4 Novel Lipophagy-Regulating Mechanism for Adolescent MASLD: Alistipes putredinis Alleviates Hepatic Lipid Accumulation via Acetate-GPR43 Axis

Effective microecological intervention targets for adolescent-onset MASLD remain scarce. In the poster research, Dr. Zhang Daya focused on the beneficial gut bacterium Alistipes putredinis (AP), confirming that AP-derived acetate activates hepatic lipophagy to eliminate excessive intrahepatic lipids efficiently.

Fecal metagenomic sequencing of 29 obese adolescents with MASLD and 17 healthy peers showed markedly reduced AP abundance in adolescent MASLD patients. Supplemental AP administration significantly relieved hepatic lipid deposition in high-fat diet-induced MASLD mouse models.

Acetate is identified as the core functional metabolite of AP. Acetate activates the hepatic GPR43/AMPK signaling pathway, inhibits excessive S385 phosphorylation of PTEN and restores PTEN biological activity, thereby suppressing the PI3K/Akt/mTOR pathway and lifting the blockade of lipophagy to accelerate hepatic lipid clearance.

This finding validates the therapeutic potential of the AP-acetate-GPR43-lipophagy axis in adolescent MASLD, providing scientific support for the development of AP-based probiotic preparations and acetate-related microecological regulators.

Summary

The four pioneering studies presented by Professor Bai Feihu’s team at 2026 DDW establish a complete research system covering etiology clarification, mechanism exploration and clinical intervention strategies for metabolic fatty liver diseases, involving beneficial microbes (Clostridium leptum, Alistipes putredinis), pathogenic bacteria (ETBF) and harmful intestinal fungi (Rhizopus rhizopodiformis).

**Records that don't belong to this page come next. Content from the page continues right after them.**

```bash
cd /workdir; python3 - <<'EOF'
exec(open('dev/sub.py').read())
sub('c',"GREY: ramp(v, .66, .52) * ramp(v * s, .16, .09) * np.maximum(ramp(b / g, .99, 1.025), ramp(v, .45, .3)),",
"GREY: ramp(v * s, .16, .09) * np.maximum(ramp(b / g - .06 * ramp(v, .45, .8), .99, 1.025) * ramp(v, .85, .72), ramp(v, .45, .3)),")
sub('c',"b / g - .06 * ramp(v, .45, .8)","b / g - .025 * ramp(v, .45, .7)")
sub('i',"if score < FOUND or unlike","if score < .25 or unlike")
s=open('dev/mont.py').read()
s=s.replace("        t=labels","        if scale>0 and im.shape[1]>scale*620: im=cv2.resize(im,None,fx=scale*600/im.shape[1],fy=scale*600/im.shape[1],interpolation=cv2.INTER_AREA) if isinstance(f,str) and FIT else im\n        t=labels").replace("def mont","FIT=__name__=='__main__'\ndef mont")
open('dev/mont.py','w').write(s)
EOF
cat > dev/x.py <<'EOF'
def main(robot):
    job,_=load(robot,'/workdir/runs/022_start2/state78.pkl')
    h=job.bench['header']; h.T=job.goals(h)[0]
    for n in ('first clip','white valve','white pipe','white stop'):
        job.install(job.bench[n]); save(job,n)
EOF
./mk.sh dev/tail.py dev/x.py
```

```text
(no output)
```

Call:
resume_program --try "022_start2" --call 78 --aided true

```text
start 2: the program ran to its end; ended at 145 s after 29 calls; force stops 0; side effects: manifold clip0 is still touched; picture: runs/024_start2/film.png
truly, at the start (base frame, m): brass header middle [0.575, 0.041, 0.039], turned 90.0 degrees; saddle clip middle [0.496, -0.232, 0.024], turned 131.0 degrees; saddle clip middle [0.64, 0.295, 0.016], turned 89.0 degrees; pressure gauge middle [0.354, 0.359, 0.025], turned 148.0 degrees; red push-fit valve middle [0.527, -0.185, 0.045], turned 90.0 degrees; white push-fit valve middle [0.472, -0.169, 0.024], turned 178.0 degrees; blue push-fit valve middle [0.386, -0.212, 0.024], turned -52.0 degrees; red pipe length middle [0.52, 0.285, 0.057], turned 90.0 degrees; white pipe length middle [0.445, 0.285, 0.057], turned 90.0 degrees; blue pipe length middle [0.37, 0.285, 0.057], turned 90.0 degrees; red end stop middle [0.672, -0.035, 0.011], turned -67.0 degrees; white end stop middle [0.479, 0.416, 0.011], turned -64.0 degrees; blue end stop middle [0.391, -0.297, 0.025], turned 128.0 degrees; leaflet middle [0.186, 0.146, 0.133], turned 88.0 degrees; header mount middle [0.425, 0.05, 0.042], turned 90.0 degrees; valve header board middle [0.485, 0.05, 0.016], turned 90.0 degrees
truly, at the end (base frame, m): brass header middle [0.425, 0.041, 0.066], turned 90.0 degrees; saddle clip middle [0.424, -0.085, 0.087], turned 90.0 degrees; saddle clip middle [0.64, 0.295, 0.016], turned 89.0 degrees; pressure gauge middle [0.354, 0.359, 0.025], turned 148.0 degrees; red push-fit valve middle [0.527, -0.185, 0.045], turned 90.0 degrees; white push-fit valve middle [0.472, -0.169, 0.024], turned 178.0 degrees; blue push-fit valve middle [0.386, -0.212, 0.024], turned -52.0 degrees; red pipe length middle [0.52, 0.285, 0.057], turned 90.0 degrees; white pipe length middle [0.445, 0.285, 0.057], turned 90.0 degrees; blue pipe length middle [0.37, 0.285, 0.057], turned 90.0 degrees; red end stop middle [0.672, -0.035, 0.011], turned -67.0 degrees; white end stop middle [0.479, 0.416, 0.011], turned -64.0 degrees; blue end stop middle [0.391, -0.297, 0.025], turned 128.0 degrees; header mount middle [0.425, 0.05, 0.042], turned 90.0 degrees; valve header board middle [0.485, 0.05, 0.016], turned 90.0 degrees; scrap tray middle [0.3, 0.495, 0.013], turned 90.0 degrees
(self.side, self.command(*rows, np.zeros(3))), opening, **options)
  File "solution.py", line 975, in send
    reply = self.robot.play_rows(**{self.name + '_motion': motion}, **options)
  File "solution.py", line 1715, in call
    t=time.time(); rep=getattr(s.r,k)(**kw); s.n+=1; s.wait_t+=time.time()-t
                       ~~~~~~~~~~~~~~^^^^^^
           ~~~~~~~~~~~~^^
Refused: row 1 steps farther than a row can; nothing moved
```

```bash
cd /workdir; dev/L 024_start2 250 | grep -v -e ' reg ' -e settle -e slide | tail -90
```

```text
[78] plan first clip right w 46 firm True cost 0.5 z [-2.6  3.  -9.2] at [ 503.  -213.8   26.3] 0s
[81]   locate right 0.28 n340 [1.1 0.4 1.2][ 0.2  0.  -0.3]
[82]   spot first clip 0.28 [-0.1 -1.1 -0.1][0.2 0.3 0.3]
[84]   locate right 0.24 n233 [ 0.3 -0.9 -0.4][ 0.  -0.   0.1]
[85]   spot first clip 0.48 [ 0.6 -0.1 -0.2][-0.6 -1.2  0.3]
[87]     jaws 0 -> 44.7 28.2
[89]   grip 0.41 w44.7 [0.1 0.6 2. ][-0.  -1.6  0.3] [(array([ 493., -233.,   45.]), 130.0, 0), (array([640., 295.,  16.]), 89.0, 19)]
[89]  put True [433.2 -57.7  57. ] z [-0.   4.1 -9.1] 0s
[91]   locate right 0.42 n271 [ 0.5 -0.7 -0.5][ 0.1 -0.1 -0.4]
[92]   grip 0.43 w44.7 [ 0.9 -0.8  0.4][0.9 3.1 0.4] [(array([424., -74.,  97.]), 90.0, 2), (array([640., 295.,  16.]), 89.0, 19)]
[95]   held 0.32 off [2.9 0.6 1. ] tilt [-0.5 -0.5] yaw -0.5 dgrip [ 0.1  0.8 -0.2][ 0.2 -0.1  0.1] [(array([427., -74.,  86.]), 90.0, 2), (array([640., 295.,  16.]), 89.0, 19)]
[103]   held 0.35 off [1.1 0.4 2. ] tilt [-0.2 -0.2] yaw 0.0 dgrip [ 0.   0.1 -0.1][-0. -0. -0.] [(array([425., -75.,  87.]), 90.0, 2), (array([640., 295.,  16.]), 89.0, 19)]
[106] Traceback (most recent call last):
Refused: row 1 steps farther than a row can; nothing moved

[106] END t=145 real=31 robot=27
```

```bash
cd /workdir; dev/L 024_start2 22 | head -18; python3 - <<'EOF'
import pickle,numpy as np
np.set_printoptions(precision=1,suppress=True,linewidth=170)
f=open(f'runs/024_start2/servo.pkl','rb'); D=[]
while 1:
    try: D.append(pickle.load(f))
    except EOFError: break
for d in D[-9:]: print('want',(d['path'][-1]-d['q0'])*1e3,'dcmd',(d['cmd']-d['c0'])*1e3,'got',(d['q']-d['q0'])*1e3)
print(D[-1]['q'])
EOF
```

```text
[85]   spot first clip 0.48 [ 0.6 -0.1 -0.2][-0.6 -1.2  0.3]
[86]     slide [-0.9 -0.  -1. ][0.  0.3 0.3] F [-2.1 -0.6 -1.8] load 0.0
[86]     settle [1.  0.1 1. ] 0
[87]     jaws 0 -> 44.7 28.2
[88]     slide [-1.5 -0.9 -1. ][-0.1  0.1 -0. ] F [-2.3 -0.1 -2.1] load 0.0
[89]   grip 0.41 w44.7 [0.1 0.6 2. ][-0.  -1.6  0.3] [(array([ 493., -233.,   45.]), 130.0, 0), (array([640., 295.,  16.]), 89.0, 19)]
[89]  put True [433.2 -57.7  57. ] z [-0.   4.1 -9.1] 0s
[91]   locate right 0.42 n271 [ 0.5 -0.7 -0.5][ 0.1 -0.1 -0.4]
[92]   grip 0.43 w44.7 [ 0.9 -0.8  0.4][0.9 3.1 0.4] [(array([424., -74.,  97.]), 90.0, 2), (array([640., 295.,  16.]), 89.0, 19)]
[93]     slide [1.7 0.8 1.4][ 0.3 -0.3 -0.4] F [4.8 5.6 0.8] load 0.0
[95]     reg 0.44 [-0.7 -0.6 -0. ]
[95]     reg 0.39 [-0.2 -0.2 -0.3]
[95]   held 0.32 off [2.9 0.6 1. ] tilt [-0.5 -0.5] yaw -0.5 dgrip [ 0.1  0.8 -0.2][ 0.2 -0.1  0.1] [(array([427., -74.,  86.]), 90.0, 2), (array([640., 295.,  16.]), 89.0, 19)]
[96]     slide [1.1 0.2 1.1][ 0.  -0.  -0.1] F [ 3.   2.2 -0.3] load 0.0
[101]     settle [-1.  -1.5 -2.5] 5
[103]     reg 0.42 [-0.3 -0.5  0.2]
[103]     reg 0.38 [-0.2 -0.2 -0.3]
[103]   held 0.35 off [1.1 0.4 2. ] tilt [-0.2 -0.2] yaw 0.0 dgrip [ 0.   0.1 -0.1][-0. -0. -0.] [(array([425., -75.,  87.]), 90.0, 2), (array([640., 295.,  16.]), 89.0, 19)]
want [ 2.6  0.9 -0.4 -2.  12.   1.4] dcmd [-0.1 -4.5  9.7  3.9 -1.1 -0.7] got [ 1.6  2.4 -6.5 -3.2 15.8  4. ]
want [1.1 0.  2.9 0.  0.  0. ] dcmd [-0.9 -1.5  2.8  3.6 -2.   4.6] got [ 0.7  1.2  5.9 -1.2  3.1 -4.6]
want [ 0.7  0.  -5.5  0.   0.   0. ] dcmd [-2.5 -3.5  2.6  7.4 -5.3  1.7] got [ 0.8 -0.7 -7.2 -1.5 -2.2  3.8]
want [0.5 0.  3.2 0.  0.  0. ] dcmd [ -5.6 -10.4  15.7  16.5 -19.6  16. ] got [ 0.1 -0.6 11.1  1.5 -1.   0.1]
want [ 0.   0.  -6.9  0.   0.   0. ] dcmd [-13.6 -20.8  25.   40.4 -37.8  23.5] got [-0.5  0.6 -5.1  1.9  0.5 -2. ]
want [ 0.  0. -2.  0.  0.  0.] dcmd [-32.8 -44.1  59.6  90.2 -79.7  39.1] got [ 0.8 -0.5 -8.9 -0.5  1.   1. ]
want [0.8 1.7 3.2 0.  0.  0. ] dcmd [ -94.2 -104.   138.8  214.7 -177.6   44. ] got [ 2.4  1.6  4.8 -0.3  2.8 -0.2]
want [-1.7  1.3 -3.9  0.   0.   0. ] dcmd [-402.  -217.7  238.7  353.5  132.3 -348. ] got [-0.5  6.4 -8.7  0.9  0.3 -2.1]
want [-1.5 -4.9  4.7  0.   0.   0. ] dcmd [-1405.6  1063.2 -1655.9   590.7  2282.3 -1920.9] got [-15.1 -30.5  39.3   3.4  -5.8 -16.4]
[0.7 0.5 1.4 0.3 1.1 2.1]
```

A series of newly discovered signaling axes and druggable targets including HMBA-GPR81, kynurenine-retinoic acid, 13(S)-HODE-Elane and acetate-mediated lipophagy further highlight the outstanding original innovation strength and international leading academic influence of China in the field of digestive microecology and liver disease research.